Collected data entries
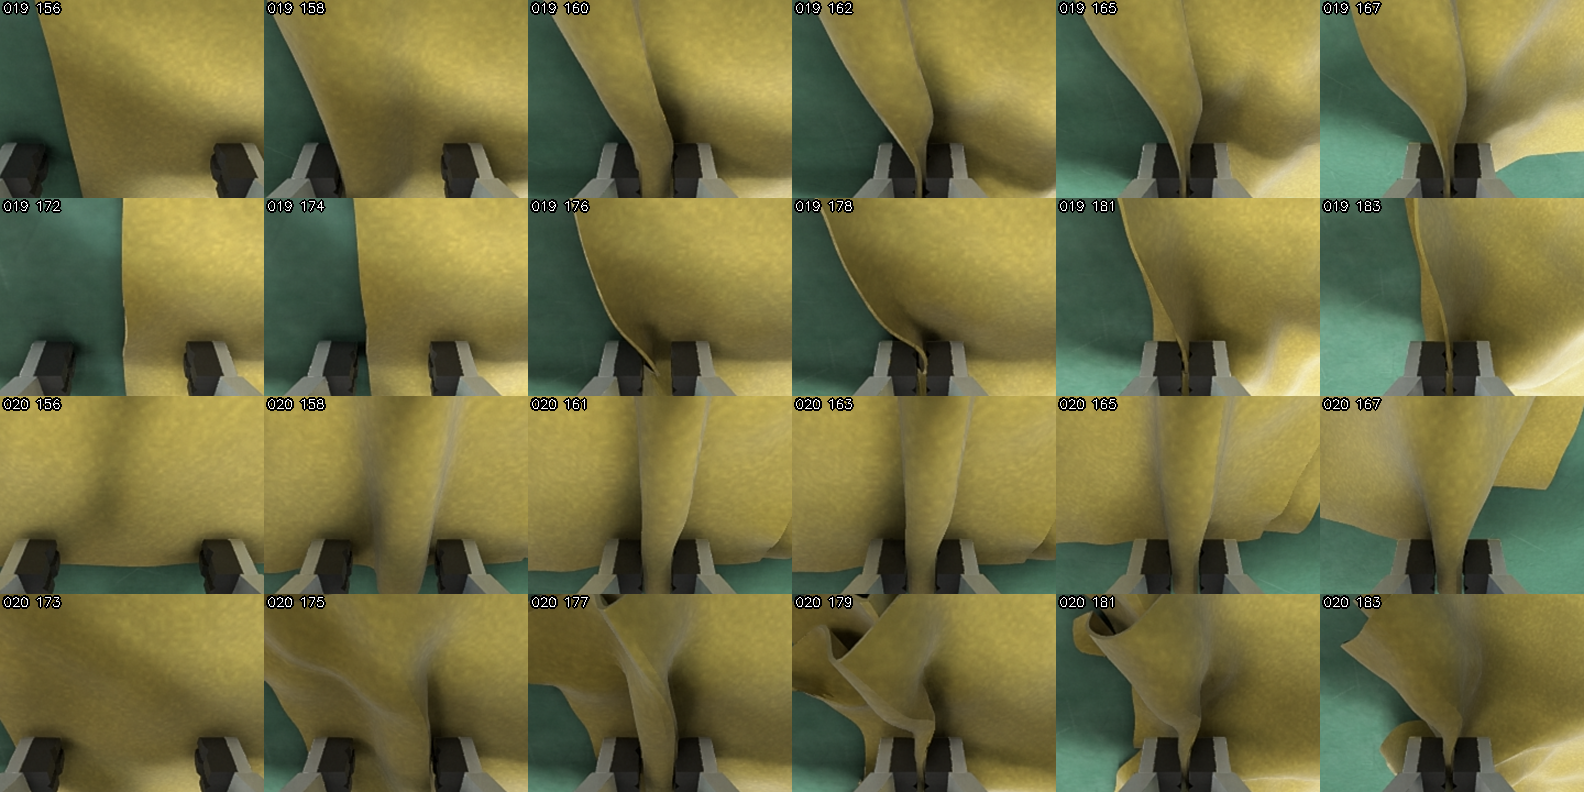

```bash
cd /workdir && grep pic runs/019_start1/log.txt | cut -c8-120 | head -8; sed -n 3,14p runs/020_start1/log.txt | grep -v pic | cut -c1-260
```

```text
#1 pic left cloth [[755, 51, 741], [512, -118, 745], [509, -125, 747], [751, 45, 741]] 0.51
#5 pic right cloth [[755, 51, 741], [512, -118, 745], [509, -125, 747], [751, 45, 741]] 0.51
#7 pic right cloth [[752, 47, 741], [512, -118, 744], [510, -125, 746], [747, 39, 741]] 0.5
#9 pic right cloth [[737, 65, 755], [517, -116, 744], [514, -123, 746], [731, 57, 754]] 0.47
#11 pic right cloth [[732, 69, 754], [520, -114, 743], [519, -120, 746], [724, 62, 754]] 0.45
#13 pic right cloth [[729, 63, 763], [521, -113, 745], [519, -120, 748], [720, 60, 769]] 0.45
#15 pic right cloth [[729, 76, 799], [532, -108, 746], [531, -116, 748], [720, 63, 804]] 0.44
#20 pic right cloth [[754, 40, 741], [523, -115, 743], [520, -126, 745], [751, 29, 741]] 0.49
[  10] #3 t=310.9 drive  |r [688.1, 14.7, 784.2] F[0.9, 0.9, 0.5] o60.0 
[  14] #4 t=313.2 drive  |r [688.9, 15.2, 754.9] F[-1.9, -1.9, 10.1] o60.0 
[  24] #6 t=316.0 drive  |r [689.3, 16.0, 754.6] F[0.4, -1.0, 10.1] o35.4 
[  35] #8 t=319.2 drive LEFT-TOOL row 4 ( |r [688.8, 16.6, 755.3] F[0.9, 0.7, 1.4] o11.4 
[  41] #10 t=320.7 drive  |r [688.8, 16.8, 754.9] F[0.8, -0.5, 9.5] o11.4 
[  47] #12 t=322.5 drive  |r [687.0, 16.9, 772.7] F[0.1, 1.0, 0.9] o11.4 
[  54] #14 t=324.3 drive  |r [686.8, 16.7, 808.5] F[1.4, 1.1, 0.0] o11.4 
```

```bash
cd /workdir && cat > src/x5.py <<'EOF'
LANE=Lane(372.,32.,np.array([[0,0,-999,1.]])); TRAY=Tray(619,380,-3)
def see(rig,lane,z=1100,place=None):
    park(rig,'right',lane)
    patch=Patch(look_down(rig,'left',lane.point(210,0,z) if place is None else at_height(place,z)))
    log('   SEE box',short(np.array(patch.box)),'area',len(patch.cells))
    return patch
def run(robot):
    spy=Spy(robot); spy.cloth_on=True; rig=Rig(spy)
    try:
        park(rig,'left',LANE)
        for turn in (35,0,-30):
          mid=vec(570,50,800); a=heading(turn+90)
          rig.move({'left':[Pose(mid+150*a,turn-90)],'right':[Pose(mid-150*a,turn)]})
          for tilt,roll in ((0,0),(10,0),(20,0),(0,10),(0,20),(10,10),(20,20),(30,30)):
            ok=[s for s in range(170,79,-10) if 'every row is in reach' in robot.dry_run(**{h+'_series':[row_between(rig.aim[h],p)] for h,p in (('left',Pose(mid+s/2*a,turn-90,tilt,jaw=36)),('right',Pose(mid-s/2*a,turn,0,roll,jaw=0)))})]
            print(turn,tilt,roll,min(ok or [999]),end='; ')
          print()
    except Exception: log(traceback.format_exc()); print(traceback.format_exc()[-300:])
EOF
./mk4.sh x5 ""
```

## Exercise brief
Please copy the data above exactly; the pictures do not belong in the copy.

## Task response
```bash
cd /workdir && grep pic runs/019_start1/log.txt | cut -c8-120 | head -8; sed -n 3,14p runs/020_start1/log.txt | grep -v pic | cut -c1-260
```

```text
#1 pic left cloth [[755, 51, 741], [512, -118, 745], [509, -125, 747], [751, 45, 741]] 0.51
#5 pic right cloth [[755, 51, 741], [512, -118, 745], [509, -125, 747], [751, 45, 741]] 0.51
#7 pic right cloth [[752, 47, 741], [512, -118, 744], [510, -125, 746], [747, 39, 741]] 0.5
#9 pic right cloth [[737, 65, 755], [517, -116, 744], [514, -123, 746], [731, 57, 754]] 0.47
#11 pic right cloth [[732, 69, 754], [520, -114, 743], [519, -120, 746], [724, 62, 754]] 0.45
#13 pic right cloth [[729, 63, 763], [521, -113, 745], [519, -120, 748], [720, 60, 769]] 0.45
#15 pic right cloth [[729, 76, 799], [532, -108, 746], [531, -116, 748], [720, 63, 804]] 0.44
#20 pic right cloth [[754, 40, 741], [523, -115, 743], [520, -126, 745], [751, 29, 741]] 0.49
[  10] #3 t=310.9 drive  |r [688.1, 14.7, 784.2] F[0.9, 0.9, 0.5] o60.0 
[  14] #4 t=313.2 drive  |r [688.9, 15.2, 754.9] F[-1.9, -1.9, 10.1] o60.0 
[  24] #6 t=316.0 drive  |r [689.3, 16.0, 754.6] F[0.4, -1.0, 10.1] o35.4 
[  35] #8 t=319.2 drive LEFT-TOOL row 4 ( |r [688.8, 16.6, 755.3] F[0.9, 0.7, 1.4] o11.4 
[  41] #10 t=320.7 drive  |r [688.8, 16.8, 754.9] F[0.8, -0.5, 9.5] o11.4 
[  47] #12 t=322.5 drive  |r [687.0, 16.9, 772.7] F[0.1, 1.0, 0.9] o11.4 
[  54] #14 t=324.3 drive  |r [686.8, 16.7, 808.5] F[1.4, 1.1, 0.0] o11.4 
```

```bash
cd /workdir && cat > src/x5.py <<'EOF'
LANE=Lane(372.,32.,np.array([[0,0,-999,1.]])); TRAY=Tray(619,380,-3)
def see(rig,lane,z=1100,place=None):
    park(rig,'right',lane)
    patch=Patch(look_down(rig,'left',lane.point(210,0,z) if place is None else at_height(place,z)))
    log('   SEE box',short(np.array(patch.box)),'area',len(patch.cells))
    return patch
def run(robot):
    spy=Spy(robot); spy.cloth_on=True; rig=Rig(spy)
    try:
        park(rig,'left',LANE)
        for turn in (35,0,-30):
          mid=vec(570,50,800); a=heading(turn+90)
          rig.move({'left':[Pose(mid+150*a,turn-90)],'right':[Pose(mid-150*a,turn)]})
          for tilt,roll in ((0,0),(10,0),(20,0),(0,10),(0,20),(10,10),(20,20),(30,30)):
            ok=[s for s in range(170,79,-10) if 'every row is in reach' in robot.dry_run(**{h+'_series':[row_between(rig.aim[h],p)] for h,p in (('left',Pose(mid+s/2*a,turn-90,tilt,jaw=36)),('right',Pose(mid-s/2*a,turn,0,roll,jaw=0)))})]
            print(turn,tilt,roll,min(ok or [999]),end='; ')
          print()
    except Exception: log(traceback.format_exc()); print(traceback.format_exc()[-300:])
EOF
./mk4.sh x5 ""
```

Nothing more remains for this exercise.